Onyesonwu’s world – a far-future Sudan and its African beyonds – is neither disconnected from the neoliberal, capitalist, and ecological catastrophes of Western imperialism, nor does it live in the same reality in which those have existed as such. The novel takes place so far in the future that the failed world of the twenty-first-century West is totally absent from its characters’ shared memory. Yet without directly referencing a “today” that its readers (us) live in, the novel still grapples thematically with familiar horrors like imperialism and patriarchal violence. Who Fears Death, then, is at once fantasy, reality, fairy tale, dystopia, coming-of-age story, postcolonial novel, and speculative future.
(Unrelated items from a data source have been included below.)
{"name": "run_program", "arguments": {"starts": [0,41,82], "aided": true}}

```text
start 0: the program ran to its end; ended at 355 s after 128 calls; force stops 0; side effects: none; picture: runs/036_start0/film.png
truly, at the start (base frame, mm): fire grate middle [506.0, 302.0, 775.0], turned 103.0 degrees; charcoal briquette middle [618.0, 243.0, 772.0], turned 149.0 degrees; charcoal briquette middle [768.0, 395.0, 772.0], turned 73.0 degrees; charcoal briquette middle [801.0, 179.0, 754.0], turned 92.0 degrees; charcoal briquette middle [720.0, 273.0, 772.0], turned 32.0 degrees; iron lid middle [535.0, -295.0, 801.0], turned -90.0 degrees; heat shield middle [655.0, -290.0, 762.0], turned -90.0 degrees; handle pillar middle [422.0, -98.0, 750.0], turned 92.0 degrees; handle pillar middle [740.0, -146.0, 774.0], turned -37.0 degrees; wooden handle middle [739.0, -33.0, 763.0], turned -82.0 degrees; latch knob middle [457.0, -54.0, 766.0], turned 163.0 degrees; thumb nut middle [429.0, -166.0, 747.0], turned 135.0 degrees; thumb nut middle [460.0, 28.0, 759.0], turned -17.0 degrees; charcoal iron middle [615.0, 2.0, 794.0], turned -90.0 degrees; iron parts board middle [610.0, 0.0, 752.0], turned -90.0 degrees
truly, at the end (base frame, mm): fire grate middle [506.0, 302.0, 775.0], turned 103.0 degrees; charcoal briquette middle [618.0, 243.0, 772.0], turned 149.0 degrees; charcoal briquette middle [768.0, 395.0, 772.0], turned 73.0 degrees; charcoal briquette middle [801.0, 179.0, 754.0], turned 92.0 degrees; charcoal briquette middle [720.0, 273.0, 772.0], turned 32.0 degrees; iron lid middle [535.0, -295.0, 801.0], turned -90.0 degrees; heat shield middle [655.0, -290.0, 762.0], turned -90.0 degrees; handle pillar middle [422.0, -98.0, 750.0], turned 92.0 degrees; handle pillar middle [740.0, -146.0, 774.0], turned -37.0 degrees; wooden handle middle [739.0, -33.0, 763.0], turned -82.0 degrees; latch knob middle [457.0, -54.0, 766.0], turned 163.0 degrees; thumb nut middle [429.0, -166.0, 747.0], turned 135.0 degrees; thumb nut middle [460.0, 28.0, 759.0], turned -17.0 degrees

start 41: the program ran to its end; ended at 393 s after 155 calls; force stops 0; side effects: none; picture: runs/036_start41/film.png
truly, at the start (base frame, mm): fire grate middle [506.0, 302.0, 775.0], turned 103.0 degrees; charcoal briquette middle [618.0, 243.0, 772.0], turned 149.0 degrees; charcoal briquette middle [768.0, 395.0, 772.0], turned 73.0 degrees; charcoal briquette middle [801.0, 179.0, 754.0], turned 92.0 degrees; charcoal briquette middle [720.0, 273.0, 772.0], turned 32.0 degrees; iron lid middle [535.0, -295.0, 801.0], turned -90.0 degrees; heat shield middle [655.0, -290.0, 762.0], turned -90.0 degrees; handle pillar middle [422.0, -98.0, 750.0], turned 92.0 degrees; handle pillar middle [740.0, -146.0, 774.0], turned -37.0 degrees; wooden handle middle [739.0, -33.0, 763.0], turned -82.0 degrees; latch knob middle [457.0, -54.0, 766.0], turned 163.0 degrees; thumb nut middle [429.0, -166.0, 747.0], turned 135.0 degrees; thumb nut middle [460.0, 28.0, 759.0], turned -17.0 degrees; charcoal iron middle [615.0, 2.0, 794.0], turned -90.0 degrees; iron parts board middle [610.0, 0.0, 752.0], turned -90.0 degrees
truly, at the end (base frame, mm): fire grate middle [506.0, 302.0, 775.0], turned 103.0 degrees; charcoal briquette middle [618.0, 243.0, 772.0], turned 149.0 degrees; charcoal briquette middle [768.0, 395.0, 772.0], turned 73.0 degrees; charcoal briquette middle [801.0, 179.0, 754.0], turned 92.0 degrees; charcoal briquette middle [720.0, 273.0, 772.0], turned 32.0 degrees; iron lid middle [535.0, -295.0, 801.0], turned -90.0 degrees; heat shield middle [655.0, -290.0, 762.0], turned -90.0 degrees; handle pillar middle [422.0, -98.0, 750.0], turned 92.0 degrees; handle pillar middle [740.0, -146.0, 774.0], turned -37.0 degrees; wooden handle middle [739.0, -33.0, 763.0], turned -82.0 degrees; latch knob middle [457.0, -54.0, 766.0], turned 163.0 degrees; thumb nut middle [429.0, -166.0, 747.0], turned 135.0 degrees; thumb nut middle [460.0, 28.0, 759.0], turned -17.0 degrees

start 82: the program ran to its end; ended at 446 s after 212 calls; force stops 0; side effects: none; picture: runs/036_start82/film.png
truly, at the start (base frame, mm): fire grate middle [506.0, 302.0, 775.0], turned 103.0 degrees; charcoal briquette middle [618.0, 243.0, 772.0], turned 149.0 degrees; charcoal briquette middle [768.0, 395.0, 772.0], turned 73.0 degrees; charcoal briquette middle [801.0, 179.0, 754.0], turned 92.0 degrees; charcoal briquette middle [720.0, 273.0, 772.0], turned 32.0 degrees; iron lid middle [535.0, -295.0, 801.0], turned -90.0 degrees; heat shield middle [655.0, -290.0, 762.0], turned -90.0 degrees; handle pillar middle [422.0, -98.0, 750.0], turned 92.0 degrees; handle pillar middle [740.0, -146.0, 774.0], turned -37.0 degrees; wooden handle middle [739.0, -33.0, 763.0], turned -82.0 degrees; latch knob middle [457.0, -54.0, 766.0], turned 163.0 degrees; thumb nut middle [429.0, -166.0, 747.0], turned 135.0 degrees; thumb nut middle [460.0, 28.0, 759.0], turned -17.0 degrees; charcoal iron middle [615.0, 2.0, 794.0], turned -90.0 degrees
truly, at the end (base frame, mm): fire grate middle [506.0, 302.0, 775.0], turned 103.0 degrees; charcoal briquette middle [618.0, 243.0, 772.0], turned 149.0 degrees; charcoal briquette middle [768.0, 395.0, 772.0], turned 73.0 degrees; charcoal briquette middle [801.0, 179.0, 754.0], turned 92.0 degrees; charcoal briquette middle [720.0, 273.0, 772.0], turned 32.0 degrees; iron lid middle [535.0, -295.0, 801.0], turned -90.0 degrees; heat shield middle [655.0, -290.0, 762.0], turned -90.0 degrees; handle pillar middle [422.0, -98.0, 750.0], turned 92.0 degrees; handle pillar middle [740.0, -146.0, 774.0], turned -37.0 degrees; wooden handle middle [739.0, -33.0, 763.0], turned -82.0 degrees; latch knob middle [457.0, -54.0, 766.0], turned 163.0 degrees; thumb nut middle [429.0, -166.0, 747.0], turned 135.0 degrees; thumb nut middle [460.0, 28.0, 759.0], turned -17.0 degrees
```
Critical and Theoretical Frameworks for Who Fears Death

Speculative Fiction and Race

Although slowly improving in this regard, speculative fiction remains overwhelmingly white. That is, despite being a genre that critiques the social order and imagines alternative ones, a shockingly high percentage of published science fiction and fantasy is written by white authors (Harrison). Unsurprisingly, then, as André Carrington argues, the genre has yet to disentangle itself from the structures and assumptions of white supremacy.

However, speculative fiction by African authors – Nigerian authors in particular – has been flourishing in recent years. The founding of the African Speculative Fiction Society in 2016 is just one indication of the rising tide of African science fiction and fantasy. It may be helpful to frame these trends – both the traditional whiteness (and maleness) of science fiction and its recent African upsurge – as a generic context for students. A few useful sources are:

  • André Carrington, “The Unbearable Whiteness of Science Fiction”
  • Moradewun Adejunmobi, “Introduction: African Science Fiction,” as well as the rest of this special issue of The Cambridge Journal of Postcolonial Literary Inquiry

Afrofuturism

Because Who Fears Death is so multi-generic even under the umbrella of speculative fiction, it can be challenging to frame for students. A useful place to start, therefore, is with Okorafor’s own self-classification. Okorafor is very clear that she does not see herself as writing Afrofuturist novels. However, students may find it helpful to get some familiarity with this term before moving on.

Two possibilities for opening up Afrofuturism for students are:

  1. To assign “Black to the Future” by Mark Dery, in which Dery coins the term Afrofuturism. And to assign, alongside Dery, a critique of his framing, such as Hope Wabuke’s essay "Afrofuturism, Africanfuturism, and the Language of Black Speculative Literature."Wabuke argues that Dery’s conception “lacks room to conceive of Blackness outside of the Black American diasporaora Blackness independent from any relationship to whiteness.” Her essay also draws on Okorafor, which is very useful.
  2. It is also possible to skip over Dery altogether and assign Jonita Davis’s essay "How Black Women are Reshaping Afrofuturism," which offers students an accessible entry point to Afrofuturism from a Black writer’s point of view and sets up a conversation about the intersection of speculative fiction and gender.

Of course, all three essays can be assigned, depending on the time constraints and reading load of any given course.

Africanfuturism

Okorafor vocally refuses the label Afrofuturism for her work, arguing that this genre retains the West at its center. Instead, she calls herself an author of “Africanfuturism.” In a short blog post called "Africanfuturism Defined,"which can be assigned to students, she writes that “Africanfuturism [...] does not privilege or center the West[, ...] is concerned with visions of the future, is interested in technology, leaves the earth, skews optimistic, [...] and it is rooted first and foremost in Africa.” Here Okorafor’s own words can help students understand Who Fears Death as speculative fiction that specifically rejects an origin point in Western culture, instead locating its own epistemological and ontological emergence entirely within Africa.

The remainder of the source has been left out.